Desde El árbol de la vida no se había dado una guerra de opiniones tan extrema en lo que a cine rompemoldes se refiere. La película de Malick era presuntuosa y mayormente soporífera pero albergaba grandes momentos por aquí y allá. La de Aronofsky, uno de los mayores blufs del cine actual, es engreída y a menudo cargante en su hueco afán de trascendencia, pero tiene un reparto extraordinario, un arranque prometedor y una cascada de barbaridades al final que la hacen involuntariamente divertida por cómica. Se aconseja al público que antes de entrar en esa casa de los líos sepa bien lo que se va a encontrar para no llamarse a desengaño.

Las obsesiones bíblicas del director son bien conocidas ( La fuente de la edad y la desastrosa Noé no dejan lugar a dudas, pero también el catálogo de trampas de Cisne negro o la calculadamente clásica El luchador tienen muchos vínculos) y aquí se traducen en un machacón y retorcido ejercicio de metáforas finalmente empujado a una especie de Sodoma cinematográfica donde cabe de todo hasta perder la cabeza, el rumbo e incluso el sentido del ridículo. Aronofsky se desmelena en un juego macabro y sin bridas donde solo algunos chispazos de cortocircuito narrativo alumbran algo de talento. Como si de una versión desquiciada de la genial El ángel exterminador buñueliana se tratara, Aronofsky se aparta de lo mastodóntico que le aplastaba en Noé para recluirse entre paredes por las que subirse con una cámara revoltosa adherida al rostro de una Jennifer Lawrence impecable junto a un implacable Javier Bardem (¡y aún hay quien le niega el talento a este actorazo!), con las apariciones estelares de Ed Harris y Michelle Pfeiffer como propina que se agradece. A sus pies.

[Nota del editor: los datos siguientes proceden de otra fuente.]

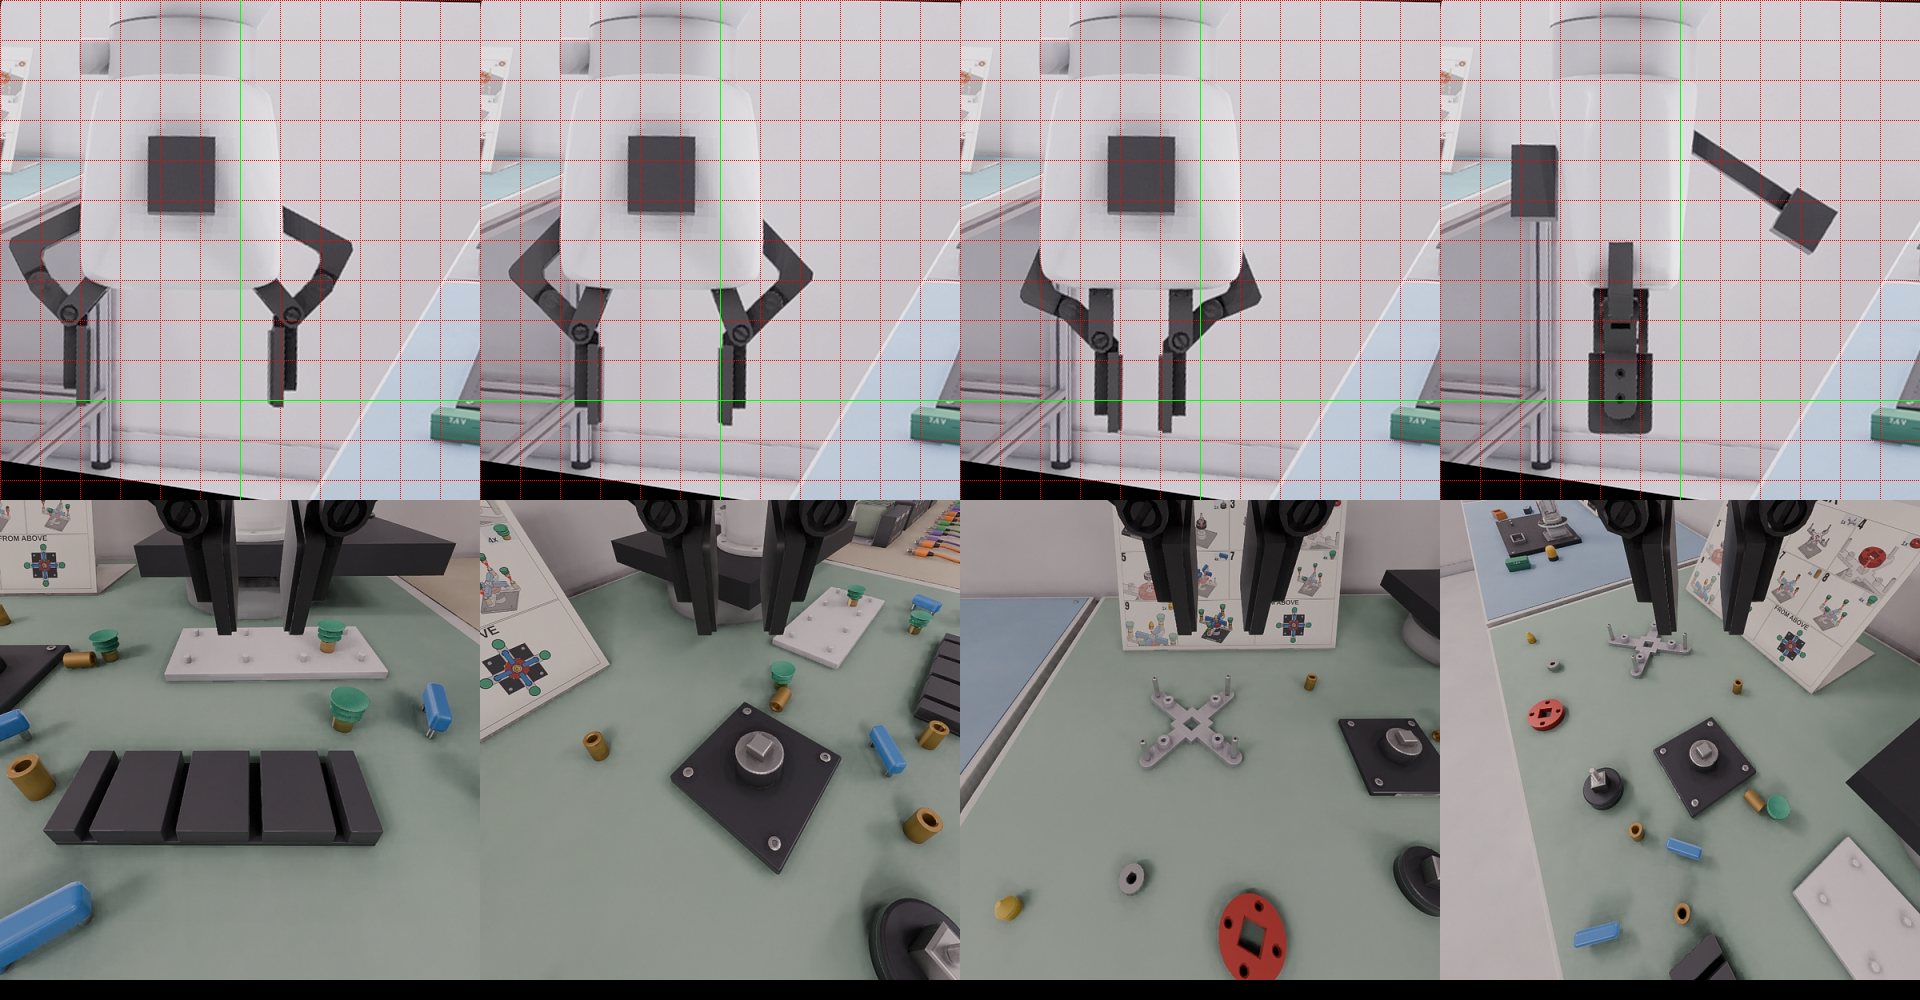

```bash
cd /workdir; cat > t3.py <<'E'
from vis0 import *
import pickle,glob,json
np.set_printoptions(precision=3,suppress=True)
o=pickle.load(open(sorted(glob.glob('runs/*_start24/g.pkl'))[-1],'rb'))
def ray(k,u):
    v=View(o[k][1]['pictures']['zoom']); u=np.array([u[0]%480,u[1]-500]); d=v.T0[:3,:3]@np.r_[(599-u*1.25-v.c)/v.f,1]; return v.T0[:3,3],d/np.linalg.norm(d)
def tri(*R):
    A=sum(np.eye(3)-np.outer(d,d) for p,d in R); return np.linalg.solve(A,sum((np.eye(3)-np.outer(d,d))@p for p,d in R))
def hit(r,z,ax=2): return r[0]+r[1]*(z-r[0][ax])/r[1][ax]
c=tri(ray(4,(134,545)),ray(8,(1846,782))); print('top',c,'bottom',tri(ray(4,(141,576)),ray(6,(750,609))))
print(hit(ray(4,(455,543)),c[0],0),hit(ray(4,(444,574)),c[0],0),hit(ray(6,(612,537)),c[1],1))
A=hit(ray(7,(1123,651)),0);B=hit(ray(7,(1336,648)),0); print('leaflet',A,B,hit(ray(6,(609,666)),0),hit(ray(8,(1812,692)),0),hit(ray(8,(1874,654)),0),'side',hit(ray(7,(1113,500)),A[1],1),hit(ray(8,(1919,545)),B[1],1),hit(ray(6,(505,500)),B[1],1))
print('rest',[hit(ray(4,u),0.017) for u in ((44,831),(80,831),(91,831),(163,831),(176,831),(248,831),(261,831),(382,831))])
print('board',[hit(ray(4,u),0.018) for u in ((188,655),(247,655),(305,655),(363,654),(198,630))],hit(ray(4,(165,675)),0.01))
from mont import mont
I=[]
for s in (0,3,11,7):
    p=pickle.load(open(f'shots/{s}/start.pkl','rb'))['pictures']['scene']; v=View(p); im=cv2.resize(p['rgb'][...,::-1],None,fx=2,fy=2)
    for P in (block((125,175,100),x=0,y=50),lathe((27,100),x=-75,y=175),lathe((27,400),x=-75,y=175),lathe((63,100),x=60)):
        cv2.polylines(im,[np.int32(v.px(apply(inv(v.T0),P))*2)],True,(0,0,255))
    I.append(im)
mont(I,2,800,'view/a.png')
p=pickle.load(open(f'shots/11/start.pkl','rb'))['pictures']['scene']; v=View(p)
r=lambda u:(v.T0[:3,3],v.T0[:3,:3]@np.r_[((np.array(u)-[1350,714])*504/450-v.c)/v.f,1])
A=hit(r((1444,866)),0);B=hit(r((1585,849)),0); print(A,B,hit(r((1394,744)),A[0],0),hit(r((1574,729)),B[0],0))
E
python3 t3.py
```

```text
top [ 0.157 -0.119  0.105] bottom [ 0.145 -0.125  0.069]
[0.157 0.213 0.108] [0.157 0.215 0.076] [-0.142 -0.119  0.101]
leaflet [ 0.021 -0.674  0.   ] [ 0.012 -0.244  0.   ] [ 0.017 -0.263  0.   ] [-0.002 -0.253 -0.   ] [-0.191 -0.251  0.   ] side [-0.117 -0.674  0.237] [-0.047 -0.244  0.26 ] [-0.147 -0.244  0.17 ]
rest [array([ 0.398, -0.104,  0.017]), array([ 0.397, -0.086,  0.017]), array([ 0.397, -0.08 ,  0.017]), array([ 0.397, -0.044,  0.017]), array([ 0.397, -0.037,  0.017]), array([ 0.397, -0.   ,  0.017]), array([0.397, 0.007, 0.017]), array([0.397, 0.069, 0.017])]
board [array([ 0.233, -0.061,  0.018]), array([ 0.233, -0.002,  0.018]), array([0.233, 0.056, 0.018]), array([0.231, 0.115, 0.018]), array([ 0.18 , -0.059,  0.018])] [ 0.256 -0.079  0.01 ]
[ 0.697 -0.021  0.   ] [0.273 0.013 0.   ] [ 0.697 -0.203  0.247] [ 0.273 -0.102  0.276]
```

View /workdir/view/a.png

Y en este juego escrito por su autor en cinco días (o sea, que demos por explicado el poco reposo y el escaso poso del texto, obligadamente resuelto a impulsos y/o ideas sin macerar) los obvios contrastes entre el Creador y la Madre Tierra, entre Caín y Abel o entre Adán y Eva van dando paso a andanadas con balas de fogueo contra los males del mundo moderno hasta desembocar en un caserón sin salida del que se sale irritado pero hasta cierto punto regocijado por la jugarreta de un cineasta especializado en gastar bromas pesadas. Solo que él no lo sabe.